Events - Vancouver gold show

I figure I’ll continue my (seven? eight?) year streak of attending the Vancouver Gold Show this week.  Given the annihilation of the junior miner sector in the past six months, it’ll be interesting to take a pulse of the show.  Will it be swarming with contrarians, confident in the imminence of better times?  Or will it be relatively dead — the public having more to worry about than how to invest their capital?  (Like, oh, keeping their jobs.)

On that topic, Jim Stanford had a good article on how unemployment lags in the economic cycle, meaning that even after economists pronounce the rebound has begun…  non-economists as a whole won’t feel it until after the recovery is well underway.

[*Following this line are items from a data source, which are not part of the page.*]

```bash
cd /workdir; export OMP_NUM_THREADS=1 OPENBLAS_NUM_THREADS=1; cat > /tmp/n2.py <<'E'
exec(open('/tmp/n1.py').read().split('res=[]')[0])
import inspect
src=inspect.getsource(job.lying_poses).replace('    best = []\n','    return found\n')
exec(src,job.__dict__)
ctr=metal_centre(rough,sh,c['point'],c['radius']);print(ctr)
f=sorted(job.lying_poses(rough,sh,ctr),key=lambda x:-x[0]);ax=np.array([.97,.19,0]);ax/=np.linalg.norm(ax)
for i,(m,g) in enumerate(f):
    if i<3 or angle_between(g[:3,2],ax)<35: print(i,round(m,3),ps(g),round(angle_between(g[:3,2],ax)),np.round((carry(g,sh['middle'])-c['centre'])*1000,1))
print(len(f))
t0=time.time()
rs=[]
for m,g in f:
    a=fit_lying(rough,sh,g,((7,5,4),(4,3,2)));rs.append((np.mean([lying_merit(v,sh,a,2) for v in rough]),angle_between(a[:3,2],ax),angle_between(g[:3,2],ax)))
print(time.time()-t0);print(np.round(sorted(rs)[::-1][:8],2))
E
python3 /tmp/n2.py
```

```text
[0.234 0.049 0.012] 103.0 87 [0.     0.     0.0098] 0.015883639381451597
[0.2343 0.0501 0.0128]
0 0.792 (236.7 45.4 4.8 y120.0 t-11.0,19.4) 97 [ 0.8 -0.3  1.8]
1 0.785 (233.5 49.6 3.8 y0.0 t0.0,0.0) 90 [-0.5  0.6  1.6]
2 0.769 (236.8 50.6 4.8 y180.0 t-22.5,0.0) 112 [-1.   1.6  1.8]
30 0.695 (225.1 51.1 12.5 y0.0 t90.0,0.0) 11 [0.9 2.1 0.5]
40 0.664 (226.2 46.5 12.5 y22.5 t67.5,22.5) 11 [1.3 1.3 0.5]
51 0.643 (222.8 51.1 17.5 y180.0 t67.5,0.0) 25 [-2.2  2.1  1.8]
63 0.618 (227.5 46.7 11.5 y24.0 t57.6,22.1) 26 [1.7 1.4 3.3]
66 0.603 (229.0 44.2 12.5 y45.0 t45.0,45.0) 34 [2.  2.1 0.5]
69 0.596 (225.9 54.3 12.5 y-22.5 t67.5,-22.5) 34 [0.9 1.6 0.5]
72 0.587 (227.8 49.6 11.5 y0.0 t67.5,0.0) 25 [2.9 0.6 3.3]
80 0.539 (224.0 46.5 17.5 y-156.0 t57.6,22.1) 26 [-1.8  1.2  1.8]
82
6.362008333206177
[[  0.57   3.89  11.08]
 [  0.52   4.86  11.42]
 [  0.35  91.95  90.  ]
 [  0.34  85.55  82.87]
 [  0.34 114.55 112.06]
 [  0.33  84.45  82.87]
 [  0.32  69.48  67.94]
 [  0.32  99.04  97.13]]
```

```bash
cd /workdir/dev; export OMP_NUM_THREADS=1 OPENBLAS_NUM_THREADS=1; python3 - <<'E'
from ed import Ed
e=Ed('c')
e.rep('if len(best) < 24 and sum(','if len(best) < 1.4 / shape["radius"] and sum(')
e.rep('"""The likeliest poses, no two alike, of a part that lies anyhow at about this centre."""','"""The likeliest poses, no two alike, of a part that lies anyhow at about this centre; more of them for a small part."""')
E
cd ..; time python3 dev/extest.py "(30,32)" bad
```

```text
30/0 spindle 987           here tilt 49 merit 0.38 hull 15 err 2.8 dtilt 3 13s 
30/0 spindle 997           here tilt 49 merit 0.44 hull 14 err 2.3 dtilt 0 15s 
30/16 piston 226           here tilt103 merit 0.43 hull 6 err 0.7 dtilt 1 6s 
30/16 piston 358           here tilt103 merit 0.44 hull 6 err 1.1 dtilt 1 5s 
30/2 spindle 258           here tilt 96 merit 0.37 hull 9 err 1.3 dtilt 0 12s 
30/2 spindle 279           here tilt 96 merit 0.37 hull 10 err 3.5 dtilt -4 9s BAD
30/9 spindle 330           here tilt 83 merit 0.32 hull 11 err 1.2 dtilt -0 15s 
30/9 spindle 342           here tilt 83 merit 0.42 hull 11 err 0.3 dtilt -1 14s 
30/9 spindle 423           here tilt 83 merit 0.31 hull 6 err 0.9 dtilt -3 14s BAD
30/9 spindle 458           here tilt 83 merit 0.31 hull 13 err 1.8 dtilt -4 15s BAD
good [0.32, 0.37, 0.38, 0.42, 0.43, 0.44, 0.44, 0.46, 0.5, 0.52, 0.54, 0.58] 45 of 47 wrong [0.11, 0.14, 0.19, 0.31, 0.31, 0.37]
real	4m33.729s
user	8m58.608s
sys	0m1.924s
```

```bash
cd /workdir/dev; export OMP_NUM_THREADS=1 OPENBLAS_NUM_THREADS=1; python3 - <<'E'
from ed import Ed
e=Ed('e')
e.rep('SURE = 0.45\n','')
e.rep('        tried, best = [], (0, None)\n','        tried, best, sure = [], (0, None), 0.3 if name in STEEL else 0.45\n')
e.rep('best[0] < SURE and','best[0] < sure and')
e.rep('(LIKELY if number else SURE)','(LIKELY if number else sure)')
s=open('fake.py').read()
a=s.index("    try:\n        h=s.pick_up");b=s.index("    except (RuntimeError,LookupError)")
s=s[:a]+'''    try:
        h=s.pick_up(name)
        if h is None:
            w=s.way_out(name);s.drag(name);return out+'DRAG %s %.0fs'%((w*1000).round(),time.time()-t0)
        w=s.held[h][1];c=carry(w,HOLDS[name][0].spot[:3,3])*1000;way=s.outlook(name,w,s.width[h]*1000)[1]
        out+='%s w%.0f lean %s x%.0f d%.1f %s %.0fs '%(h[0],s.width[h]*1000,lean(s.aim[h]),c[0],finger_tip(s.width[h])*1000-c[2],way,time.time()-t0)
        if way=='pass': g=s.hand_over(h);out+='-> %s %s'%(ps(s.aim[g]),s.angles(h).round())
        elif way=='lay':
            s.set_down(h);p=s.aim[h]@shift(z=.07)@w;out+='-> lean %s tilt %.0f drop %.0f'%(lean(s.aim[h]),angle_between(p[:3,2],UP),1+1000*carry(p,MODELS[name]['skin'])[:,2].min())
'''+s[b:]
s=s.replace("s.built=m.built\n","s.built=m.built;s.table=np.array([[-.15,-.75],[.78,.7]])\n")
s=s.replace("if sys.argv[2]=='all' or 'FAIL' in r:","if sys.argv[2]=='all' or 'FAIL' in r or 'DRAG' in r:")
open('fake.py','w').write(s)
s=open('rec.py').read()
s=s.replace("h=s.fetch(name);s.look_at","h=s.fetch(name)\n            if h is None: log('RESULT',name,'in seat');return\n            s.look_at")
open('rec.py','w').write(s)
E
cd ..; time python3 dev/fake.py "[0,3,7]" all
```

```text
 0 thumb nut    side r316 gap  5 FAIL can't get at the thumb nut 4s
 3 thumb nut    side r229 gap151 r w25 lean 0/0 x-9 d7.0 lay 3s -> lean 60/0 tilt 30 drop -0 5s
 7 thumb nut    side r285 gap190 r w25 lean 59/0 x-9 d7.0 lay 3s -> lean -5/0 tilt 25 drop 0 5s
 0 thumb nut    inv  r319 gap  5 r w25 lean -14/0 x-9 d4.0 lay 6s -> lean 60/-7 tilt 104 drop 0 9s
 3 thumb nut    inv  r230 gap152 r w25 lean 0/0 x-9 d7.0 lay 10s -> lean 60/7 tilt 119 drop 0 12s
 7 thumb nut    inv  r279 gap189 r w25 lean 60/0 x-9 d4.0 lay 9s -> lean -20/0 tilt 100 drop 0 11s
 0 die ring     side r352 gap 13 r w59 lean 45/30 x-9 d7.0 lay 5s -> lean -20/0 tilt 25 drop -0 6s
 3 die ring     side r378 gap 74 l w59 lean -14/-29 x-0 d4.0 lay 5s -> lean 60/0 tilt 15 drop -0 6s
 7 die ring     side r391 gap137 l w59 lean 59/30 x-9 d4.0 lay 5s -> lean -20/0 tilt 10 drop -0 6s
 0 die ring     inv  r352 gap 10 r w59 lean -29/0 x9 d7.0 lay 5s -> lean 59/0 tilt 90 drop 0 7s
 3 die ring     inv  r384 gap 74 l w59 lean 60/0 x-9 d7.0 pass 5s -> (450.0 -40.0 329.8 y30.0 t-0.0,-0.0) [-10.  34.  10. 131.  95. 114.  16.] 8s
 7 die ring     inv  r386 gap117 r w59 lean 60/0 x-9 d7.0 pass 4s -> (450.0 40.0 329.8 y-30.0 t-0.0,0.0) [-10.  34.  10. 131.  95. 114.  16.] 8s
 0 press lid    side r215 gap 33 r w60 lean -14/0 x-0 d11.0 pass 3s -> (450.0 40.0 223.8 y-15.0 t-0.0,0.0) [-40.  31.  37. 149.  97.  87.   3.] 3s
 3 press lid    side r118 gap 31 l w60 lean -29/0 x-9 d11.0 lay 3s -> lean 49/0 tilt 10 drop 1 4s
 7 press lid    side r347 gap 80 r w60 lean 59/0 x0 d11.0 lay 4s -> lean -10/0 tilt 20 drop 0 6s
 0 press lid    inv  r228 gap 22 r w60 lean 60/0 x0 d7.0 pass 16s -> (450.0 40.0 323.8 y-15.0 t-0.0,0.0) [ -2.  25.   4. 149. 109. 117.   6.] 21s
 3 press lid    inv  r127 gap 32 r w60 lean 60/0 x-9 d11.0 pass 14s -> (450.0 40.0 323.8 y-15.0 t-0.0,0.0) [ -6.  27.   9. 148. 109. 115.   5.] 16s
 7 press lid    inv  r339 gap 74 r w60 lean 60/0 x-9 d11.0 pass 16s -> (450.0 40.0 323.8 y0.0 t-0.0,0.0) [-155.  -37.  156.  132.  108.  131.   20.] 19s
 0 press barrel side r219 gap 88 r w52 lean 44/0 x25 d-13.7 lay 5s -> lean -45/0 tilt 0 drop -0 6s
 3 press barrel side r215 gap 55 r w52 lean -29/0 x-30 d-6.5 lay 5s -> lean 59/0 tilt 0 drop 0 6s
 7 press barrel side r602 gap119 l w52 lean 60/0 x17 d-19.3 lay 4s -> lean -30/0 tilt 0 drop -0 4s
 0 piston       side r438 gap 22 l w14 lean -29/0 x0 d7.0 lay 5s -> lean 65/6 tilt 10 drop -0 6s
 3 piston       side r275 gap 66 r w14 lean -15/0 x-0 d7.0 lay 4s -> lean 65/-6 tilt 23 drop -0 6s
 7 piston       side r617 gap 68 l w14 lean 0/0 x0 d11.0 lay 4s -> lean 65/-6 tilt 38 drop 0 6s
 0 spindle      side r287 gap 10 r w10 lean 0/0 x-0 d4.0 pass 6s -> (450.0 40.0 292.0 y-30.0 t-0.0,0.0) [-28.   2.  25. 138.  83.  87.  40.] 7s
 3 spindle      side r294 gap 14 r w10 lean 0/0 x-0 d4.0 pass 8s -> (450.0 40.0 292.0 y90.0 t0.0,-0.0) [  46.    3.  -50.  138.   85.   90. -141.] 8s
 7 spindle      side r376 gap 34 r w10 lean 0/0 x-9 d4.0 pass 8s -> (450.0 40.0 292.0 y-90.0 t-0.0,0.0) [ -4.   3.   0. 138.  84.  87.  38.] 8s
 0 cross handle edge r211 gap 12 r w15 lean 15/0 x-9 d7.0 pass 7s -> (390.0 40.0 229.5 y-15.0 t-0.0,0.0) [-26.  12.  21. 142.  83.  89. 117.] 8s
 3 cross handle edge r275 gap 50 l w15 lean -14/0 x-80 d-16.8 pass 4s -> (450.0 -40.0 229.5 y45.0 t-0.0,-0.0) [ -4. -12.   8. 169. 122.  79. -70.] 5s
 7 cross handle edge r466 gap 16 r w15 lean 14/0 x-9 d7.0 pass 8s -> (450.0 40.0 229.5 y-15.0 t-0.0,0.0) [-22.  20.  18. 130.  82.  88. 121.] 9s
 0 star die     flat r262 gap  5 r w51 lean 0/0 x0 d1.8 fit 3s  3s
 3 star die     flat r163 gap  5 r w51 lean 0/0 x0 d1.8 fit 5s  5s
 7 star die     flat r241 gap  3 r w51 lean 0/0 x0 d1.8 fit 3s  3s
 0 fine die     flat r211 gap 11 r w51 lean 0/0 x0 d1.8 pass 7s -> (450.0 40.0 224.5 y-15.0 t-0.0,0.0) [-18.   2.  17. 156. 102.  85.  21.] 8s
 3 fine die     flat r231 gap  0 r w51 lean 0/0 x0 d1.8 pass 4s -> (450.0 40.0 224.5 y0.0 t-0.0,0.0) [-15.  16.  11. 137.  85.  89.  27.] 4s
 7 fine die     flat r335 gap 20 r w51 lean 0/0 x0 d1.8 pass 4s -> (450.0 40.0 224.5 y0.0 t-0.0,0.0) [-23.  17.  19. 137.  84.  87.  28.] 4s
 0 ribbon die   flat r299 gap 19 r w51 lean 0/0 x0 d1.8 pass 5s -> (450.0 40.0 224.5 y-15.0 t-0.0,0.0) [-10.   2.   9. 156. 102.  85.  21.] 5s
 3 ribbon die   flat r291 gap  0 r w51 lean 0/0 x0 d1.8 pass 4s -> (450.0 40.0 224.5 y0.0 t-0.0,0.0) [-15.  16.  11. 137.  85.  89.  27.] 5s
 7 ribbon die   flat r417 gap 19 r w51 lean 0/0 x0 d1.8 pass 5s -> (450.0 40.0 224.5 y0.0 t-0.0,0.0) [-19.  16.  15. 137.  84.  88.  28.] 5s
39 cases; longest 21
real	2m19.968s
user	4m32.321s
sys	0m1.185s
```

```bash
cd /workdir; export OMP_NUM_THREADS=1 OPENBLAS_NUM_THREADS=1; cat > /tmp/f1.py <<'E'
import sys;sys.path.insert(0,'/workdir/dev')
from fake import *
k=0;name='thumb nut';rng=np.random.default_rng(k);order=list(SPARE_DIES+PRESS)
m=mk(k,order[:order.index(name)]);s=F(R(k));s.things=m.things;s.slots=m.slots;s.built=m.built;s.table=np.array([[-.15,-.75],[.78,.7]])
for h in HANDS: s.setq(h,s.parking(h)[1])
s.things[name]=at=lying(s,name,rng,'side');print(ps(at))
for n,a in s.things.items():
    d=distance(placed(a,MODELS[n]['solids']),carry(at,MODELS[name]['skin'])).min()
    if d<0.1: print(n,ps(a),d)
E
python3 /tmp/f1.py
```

Furthermore — and I had forgotten to consider this in my own thinking — the Canadian economy has to grow at 2.5% per year to avoid an increase in unemployment.  This is because we have annual population growth of roughly 1.5%, and a bit of productivity growth as well. (In contrast, due to its shrinking population, Japan can probably grow at 1% a year with stable employment rates.)
As for the gold show, I encourage readers to check it out, even if just for the entertainment value — it’s free, after all, and you get to see a diverse cross-section of society.  Heck, I ran into my old high school physics teacher there, once.  And with all the colourful hucksters pitching their mining companies, you can be sure that if nothing else, it’s shysterrific…!  ;)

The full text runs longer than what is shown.